De fraldas a chocolate: investir em empresas de bens de consumo ainda protege o investidor em um mercado em transformação

Durante décadas, investir em empresas de bens de consumo foi quase um reflexo automático em momentos de turbulência econômica. Quando a volatilidade aumentava, juros subiam ou crises globais ameaçavam os mercados financeiros, o investidor buscava refúgio em companhias ligadas a alimentos, produtos de higiene, limpeza e itens essenciais do dia a dia. A lógica sempre foi simples: mesmo em crises, as pessoas continuam comendo, limpando a casa, comprando fraldas e cuidando da higiene pessoal.

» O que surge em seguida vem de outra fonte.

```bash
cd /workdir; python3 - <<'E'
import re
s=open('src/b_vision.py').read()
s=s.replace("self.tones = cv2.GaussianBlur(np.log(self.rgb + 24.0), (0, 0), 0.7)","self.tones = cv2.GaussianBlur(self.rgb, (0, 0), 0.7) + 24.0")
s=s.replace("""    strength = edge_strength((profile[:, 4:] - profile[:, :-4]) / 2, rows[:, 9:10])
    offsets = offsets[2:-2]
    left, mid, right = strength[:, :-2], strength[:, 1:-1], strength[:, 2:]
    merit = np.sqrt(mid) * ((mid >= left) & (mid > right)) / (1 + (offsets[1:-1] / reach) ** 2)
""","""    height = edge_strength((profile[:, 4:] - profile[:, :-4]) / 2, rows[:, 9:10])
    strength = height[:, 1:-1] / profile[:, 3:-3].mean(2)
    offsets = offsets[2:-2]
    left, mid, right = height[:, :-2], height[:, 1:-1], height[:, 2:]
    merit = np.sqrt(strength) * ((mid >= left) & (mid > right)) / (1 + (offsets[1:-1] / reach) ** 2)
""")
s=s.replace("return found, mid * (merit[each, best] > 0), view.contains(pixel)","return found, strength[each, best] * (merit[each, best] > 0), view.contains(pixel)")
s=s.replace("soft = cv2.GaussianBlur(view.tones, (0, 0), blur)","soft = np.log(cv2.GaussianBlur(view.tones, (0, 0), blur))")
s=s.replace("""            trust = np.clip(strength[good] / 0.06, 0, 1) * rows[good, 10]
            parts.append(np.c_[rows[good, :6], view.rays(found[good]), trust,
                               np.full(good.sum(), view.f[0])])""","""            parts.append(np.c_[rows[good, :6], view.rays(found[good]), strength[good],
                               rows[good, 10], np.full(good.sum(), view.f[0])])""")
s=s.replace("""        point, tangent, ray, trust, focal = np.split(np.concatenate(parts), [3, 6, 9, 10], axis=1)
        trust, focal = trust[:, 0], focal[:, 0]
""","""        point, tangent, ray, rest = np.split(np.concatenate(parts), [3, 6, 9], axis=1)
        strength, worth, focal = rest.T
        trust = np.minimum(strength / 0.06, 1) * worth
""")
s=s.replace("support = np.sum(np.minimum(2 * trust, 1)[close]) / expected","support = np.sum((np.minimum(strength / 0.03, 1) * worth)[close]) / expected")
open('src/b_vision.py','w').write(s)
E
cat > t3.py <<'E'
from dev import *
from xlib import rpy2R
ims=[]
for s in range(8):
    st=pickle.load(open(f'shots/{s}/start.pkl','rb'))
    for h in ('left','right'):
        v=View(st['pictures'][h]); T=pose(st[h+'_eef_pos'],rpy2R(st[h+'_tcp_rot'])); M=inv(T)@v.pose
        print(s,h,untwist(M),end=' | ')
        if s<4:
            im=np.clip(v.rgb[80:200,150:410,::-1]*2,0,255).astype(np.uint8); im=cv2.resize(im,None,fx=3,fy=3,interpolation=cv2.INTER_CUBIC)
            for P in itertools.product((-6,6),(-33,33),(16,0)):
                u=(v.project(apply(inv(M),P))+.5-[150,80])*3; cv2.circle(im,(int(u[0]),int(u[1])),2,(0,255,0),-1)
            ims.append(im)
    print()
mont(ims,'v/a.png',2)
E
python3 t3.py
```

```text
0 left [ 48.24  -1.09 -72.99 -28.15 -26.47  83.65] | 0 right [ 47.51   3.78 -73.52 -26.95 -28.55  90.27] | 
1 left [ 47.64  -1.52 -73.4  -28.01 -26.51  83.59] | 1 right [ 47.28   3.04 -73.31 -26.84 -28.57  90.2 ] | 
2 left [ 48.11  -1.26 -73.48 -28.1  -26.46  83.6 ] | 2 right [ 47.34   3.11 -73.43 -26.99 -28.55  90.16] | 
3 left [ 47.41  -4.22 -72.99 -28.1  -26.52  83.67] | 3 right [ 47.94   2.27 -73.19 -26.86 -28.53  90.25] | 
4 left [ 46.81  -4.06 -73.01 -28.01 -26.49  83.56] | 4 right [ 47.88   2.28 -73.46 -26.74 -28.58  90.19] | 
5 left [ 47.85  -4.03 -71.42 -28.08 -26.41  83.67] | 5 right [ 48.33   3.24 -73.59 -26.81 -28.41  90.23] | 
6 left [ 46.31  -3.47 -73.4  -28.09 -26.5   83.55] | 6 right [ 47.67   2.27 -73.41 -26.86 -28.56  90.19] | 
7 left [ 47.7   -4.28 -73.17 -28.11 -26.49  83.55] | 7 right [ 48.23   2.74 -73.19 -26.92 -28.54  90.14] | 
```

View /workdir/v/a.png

No entanto, o cenário que se desenha para os próximos anos, especialmente a partir de 2026, levanta uma questão central para o mercado: as empresas de bens de consumo ainda cumprem esse papel defensivo ou o investidor precisa rever essa estratégia? Mudanças estruturais no comportamento do consumidor, avanços tecnológicos e novas dinâmicas competitivas colocam essa tese sob pressão.

O papel histórico das empresas de bens de consumo como porto seguro

A história recente do mercado financeiro mostra por que as empresas de bens de consumo sempre foram vistas como ativos defensivos. Em momentos de quedas acentuadas das bolsas, essas companhias costumam sofrer menos do que empresas ligadas ao crescimento econômico ou à inovação tecnológica.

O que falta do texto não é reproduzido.